博士研究生課程有別于本科課程,除了基礎理論、經典著作的學習外,加大計算機學、統計學、循證醫學等前沿課程的學習力度,讓博士研究生接觸現代醫學實驗,注重其實踐能力和科學思維的培養,通過參與相關科研課題,使其在科研探索道路中提升自身能力。此外,除了查閱傳統的圖書和期刊論文外,應提高博士研究生對高情報價值的會議文獻、專利文獻、標準文獻等特殊文獻的利用率[10]。
在課程方面,優化課程內容結構及學時安排,注重課程內容的前沿性、適需性、層次性和交叉性,注重將民族醫藥理論知識講授、專題研討和實踐實訓相結合,因材施教,實現全面發展的目標。
3.4.1 擴大博士研究生招生規模 鼓勵中醫學、醫學研究生和非少數民族地區學生報考我校民族醫學博士研究生,擴大生源;同時可優先從優秀的、相關經驗豐富的在職人員中招收研究生,促進學科交叉融合,匯合多種科研思路。另外,要擴大民族醫學碩士研究生招生規模,吸引優秀本科畢業生深造,增加民族醫學高端人才的儲備量,加大科研及文化產出,也為博士研究生的招收提供人才儲備。

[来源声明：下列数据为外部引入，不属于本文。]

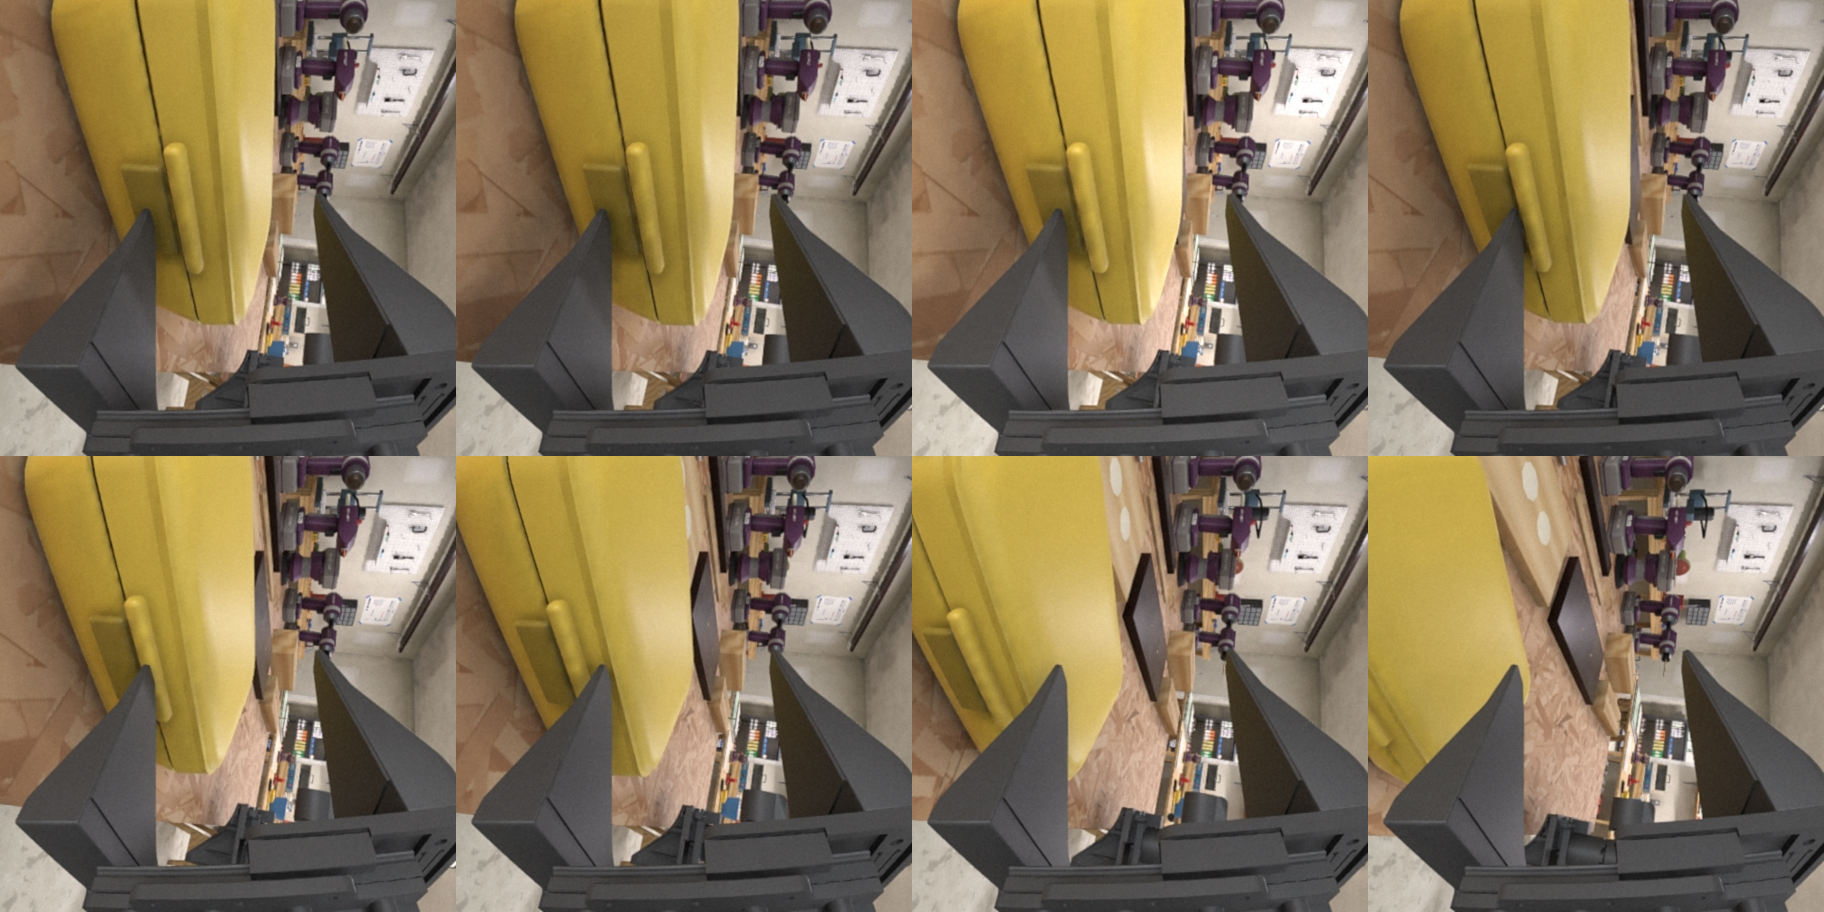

3.4.2 提高民族醫藥的民眾認可度,加大傳播力度 基于目前民族醫藥民眾認可度低、使用率低的背景,可順應互聯網時代發展,將互聯網技術與醫療健康結合,尋找民族醫藥對外傳播的新思路、新途徑。截至2018 年12 月,我國網民達8.29 億,全年新增網民5 653 萬,互聯網普及率達59.6%,較2017 年底提升了3.8 個百分點[11],因此北京中醫藥大學建立以“互聯網+醫療健康”相關項目傳播民族醫藥知識是可行的,既能提高民族醫藥傳播效率,又能擴大民族醫藥傳播范圍,同時可提升民族醫藥的可及性[12],進一步吸引學生報考,形成高質量培養—高質量反饋—高質量生源的良性循環。
綜上所述,北京中醫藥大學經過17 年的努力,培養了大批民族醫學博士研究生,為民族醫藥發展輸送了高端人才。目前,大部分博士研究生活躍在臨床、科研、教學一線,在推動民族醫學臨床應用、未來發展、科技創新等方面發揮著重要作用,在促進民族醫藥現代化方面也有一定影響力。
雖然北京中醫藥大學民族醫學博士研究生培養模式有優點,但也存在不足。因此,可充分借鑒、融合國內民族類高校及其他醫學院校民族醫學人才培養模式、國外相關博士研究生培養模式等,利用現有資源對不足之處進行改進,把好研究生教育“認識關、方向關、機制關、質量關、評價關”,為社會輸送高質量的復合型民族醫學人才,為民族醫藥的發展添磚加瓦,為實現全民健康和“健康中國”戰略保駕護航。